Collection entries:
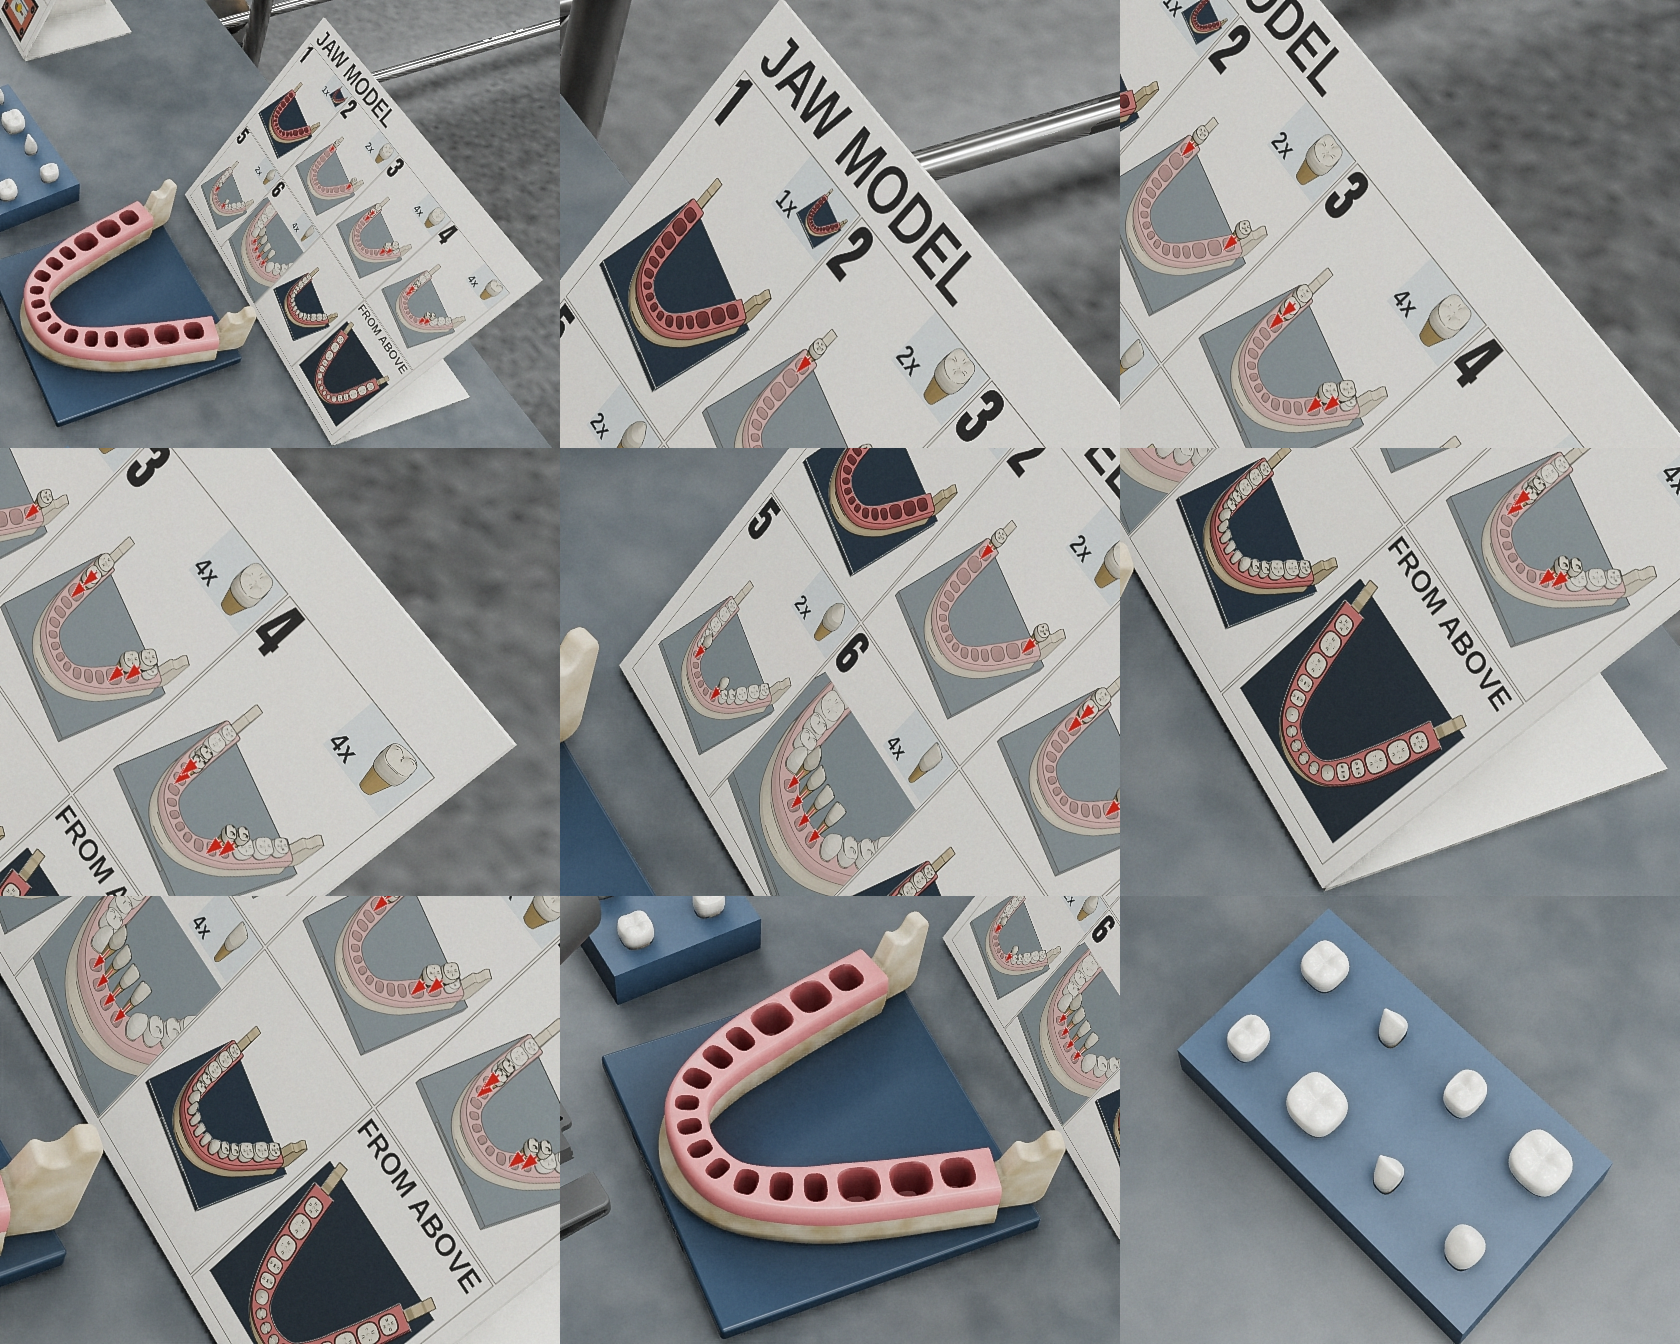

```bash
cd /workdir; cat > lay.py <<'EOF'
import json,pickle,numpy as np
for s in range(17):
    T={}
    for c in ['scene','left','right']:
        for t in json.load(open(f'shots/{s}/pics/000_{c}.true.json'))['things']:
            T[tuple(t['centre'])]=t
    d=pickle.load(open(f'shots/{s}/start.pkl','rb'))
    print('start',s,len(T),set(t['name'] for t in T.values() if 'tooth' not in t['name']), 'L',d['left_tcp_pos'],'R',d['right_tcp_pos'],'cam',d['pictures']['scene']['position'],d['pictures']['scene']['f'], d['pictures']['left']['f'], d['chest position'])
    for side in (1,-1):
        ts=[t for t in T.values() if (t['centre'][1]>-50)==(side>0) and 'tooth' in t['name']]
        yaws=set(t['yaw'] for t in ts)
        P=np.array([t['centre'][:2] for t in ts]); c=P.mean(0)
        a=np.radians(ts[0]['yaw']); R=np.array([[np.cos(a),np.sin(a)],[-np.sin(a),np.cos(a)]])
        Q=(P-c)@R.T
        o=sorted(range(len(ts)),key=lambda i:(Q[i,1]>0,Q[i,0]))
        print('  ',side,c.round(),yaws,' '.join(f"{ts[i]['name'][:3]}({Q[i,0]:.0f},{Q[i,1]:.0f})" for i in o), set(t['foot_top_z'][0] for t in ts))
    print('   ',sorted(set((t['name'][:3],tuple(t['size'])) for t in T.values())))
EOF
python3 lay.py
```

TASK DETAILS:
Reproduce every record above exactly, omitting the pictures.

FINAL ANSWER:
```bash
cd /workdir; cat > lay.py <<'EOF'
import json,pickle,numpy as np
for s in range(17):
    T={}
    for c in ['scene','left','right']:
        for t in json.load(open(f'shots/{s}/pics/000_{c}.true.json'))['things']:
            T[tuple(t['centre'])]=t
    d=pickle.load(open(f'shots/{s}/start.pkl','rb'))
    print('start',s,len(T),set(t['name'] for t in T.values() if 'tooth' not in t['name']), 'L',d['left_tcp_pos'],'R',d['right_tcp_pos'],'cam',d['pictures']['scene']['position'],d['pictures']['scene']['f'], d['pictures']['left']['f'], d['chest position'])
    for side in (1,-1):
        ts=[t for t in T.values() if (t['centre'][1]>-50)==(side>0) and 'tooth' in t['name']]
        yaws=set(t['yaw'] for t in ts)
        P=np.array([t['centre'][:2] for t in ts]); c=P.mean(0)
        a=np.radians(ts[0]['yaw']); R=np.array([[np.cos(a),np.sin(a)],[-np.sin(a),np.cos(a)]])
        Q=(P-c)@R.T
        o=sorted(range(len(ts)),key=lambda i:(Q[i,1]>0,Q[i,0]))
        print('  ',side,c.round(),yaws,' '.join(f"{ts[i]['name'][:3]}({Q[i,0]:.0f},{Q[i,1]:.0f})" for i in o), set(t['foot_top_z'][0] for t in ts))
    print('   ',sorted(set((t['name'][:3],tuple(t['size'])) for t in T.values())))
EOF
python3 lay.py
```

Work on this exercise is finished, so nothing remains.